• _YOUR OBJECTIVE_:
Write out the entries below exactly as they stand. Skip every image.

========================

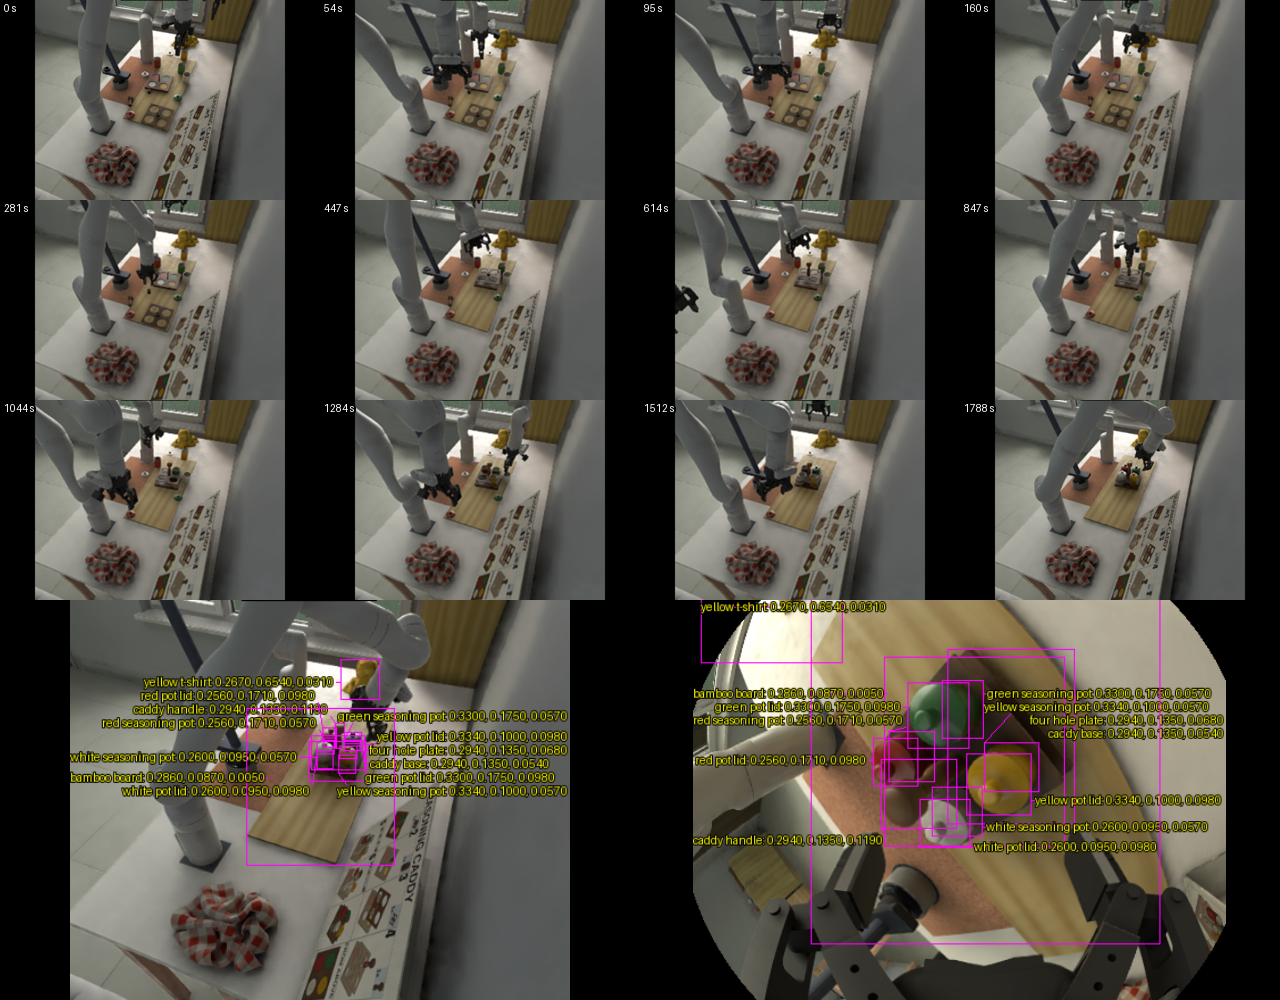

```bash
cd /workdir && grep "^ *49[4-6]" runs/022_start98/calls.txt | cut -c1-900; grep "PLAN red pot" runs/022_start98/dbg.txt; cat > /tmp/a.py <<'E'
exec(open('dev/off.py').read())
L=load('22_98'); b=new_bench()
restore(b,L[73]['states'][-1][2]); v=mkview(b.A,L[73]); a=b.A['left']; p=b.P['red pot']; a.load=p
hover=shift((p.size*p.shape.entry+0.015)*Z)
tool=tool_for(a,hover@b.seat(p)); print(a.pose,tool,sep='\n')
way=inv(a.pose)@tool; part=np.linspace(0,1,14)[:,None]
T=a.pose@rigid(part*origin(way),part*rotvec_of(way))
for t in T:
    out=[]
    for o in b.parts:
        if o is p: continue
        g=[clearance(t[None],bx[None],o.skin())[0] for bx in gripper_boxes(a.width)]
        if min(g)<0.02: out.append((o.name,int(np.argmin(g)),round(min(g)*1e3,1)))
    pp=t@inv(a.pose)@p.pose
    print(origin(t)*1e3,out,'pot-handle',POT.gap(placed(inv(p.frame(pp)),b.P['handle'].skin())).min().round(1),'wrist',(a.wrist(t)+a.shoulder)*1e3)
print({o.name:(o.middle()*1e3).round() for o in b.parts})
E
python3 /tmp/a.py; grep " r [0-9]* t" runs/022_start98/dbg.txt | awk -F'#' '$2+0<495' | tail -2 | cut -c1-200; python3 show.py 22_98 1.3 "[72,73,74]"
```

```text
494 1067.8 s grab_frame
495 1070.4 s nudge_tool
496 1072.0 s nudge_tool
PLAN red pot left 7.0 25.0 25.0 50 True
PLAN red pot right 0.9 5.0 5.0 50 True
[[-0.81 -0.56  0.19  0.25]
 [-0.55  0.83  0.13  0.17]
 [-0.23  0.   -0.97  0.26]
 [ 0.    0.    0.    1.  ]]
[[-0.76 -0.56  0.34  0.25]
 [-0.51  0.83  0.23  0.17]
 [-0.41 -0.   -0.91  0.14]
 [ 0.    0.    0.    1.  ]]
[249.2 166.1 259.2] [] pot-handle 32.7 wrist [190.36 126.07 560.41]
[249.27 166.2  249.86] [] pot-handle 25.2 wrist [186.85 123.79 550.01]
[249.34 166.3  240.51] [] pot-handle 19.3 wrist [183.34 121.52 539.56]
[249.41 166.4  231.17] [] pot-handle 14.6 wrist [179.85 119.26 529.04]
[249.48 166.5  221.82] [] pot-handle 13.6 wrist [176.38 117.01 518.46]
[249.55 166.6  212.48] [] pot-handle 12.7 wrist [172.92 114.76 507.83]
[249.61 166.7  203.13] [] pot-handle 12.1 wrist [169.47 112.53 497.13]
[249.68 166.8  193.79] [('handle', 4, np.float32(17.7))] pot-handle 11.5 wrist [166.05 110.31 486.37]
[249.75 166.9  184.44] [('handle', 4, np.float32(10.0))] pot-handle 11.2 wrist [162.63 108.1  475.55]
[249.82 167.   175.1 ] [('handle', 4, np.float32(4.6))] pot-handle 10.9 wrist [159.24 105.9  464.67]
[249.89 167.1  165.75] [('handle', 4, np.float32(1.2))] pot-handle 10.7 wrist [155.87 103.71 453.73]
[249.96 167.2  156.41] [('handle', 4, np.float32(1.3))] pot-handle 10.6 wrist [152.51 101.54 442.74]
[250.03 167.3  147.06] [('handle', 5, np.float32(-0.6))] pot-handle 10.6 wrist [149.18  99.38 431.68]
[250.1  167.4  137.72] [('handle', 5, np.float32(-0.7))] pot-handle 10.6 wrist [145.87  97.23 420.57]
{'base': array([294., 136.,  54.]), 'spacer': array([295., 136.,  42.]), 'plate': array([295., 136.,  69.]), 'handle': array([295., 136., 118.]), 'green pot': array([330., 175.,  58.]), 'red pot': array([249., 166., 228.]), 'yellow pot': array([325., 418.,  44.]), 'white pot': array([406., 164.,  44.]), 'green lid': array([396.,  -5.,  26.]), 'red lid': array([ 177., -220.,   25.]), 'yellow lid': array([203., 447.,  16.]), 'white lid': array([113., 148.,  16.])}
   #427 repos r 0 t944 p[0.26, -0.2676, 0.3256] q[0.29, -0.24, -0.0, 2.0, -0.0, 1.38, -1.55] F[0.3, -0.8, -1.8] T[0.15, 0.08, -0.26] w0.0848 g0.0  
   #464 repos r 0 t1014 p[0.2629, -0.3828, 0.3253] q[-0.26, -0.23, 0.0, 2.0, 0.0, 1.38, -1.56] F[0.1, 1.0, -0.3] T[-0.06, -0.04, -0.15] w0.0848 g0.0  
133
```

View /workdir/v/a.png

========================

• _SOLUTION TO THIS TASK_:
```bash
cd /workdir && grep "^ *49[4-6]" runs/022_start98/calls.txt | cut -c1-900; grep "PLAN red pot" runs/022_start98/dbg.txt; cat > /tmp/a.py <<'E'
exec(open('dev/off.py').read())
L=load('22_98'); b=new_bench()
restore(b,L[73]['states'][-1][2]); v=mkview(b.A,L[73]); a=b.A['left']; p=b.P['red pot']; a.load=p
hover=shift((p.size*p.shape.entry+0.015)*Z)
tool=tool_for(a,hover@b.seat(p)); print(a.pose,tool,sep='\n')
way=inv(a.pose)@tool; part=np.linspace(0,1,14)[:,None]
T=a.pose@rigid(part*origin(way),part*rotvec_of(way))
for t in T:
    out=[]
    for o in b.parts:
        if o is p: continue
        g=[clearance(t[None],bx[None],o.skin())[0] for bx in gripper_boxes(a.width)]
        if min(g)<0.02: out.append((o.name,int(np.argmin(g)),round(min(g)*1e3,1)))
    pp=t@inv(a.pose)@p.pose
    print(origin(t)*1e3,out,'pot-handle',POT.gap(placed(inv(p.frame(pp)),b.P['handle'].skin())).min().round(1),'wrist',(a.wrist(t)+a.shoulder)*1e3)
print({o.name:(o.middle()*1e3).round() for o in b.parts})
E
python3 /tmp/a.py; grep " r [0-9]* t" runs/022_start98/dbg.txt | awk -F'#' '$2+0<495' | tail -2 | cut -c1-200; python3 show.py 22_98 1.3 "[72,73,74]"
```

```text
494 1067.8 s grab_frame
495 1070.4 s nudge_tool
496 1072.0 s nudge_tool
PLAN red pot left 7.0 25.0 25.0 50 True
PLAN red pot right 0.9 5.0 5.0 50 True
[[-0.81 -0.56  0.19  0.25]
 [-0.55  0.83  0.13  0.17]
 [-0.23  0.   -0.97  0.26]
 [ 0.    0.    0.    1.  ]]
[[-0.76 -0.56  0.34  0.25]
 [-0.51  0.83  0.23  0.17]
 [-0.41 -0.   -0.91  0.14]
 [ 0.    0.    0.    1.  ]]
[249.2 166.1 259.2] [] pot-handle 32.7 wrist [190.36 126.07 560.41]
[249.27 166.2  249.86] [] pot-handle 25.2 wrist [186.85 123.79 550.01]
[249.34 166.3  240.51] [] pot-handle 19.3 wrist [183.34 121.52 539.56]
[249.41 166.4  231.17] [] pot-handle 14.6 wrist [179.85 119.26 529.04]
[249.48 166.5  221.82] [] pot-handle 13.6 wrist [176.38 117.01 518.46]
[249.55 166.6  212.48] [] pot-handle 12.7 wrist [172.92 114.76 507.83]
[249.61 166.7  203.13] [] pot-handle 12.1 wrist [169.47 112.53 497.13]
[249.68 166.8  193.79] [('handle', 4, np.float32(17.7))] pot-handle 11.5 wrist [166.05 110.31 486.37]
[249.75 166.9  184.44] [('handle', 4, np.float32(10.0))] pot-handle 11.2 wrist [162.63 108.1  475.55]
[249.82 167.   175.1 ] [('handle', 4, np.float32(4.6))] pot-handle 10.9 wrist [159.24 105.9  464.67]
[249.89 167.1  165.75] [('handle', 4, np.float32(1.2))] pot-handle 10.7 wrist [155.87 103.71 453.73]
[249.96 167.2  156.41] [('handle', 4, np.float32(1.3))] pot-handle 10.6 wrist [152.51 101.54 442.74]
[250.03 167.3  147.06] [('handle', 5, np.float32(-0.6))] pot-handle 10.6 wrist [149.18  99.38 431.68]
[250.1  167.4  137.72] [('handle', 5, np.float32(-0.7))] pot-handle 10.6 wrist [145.87  97.23 420.57]
{'base': array([294., 136.,  54.]), 'spacer': array([295., 136.,  42.]), 'plate': array([295., 136.,  69.]), 'handle': array([295., 136., 118.]), 'green pot': array([330., 175.,  58.]), 'red pot': array([249., 166., 228.]), 'yellow pot': array([325., 418.,  44.]), 'white pot': array([406., 164.,  44.]), 'green lid': array([396.,  -5.,  26.]), 'red lid': array([ 177., -220.,   25.]), 'yellow lid': array([203., 447.,  16.]), 'white lid': array([113., 148.,  16.])}
   #427 repos r 0 t944 p[0.26, -0.2676, 0.3256] q[0.29, -0.24, -0.0, 2.0, -0.0, 1.38, -1.55] F[0.3, -0.8, -1.8] T[0.15, 0.08, -0.26] w0.0848 g0.0  
   #464 repos r 0 t1014 p[0.2629, -0.3828, 0.3253] q[-0.26, -0.23, 0.0, 2.0, 0.0, 1.38, -1.56] F[0.1, 1.0, -0.3] T[-0.06, -0.04, -0.15] w0.0848 g0.0  
133
```

View /workdir/v/a.png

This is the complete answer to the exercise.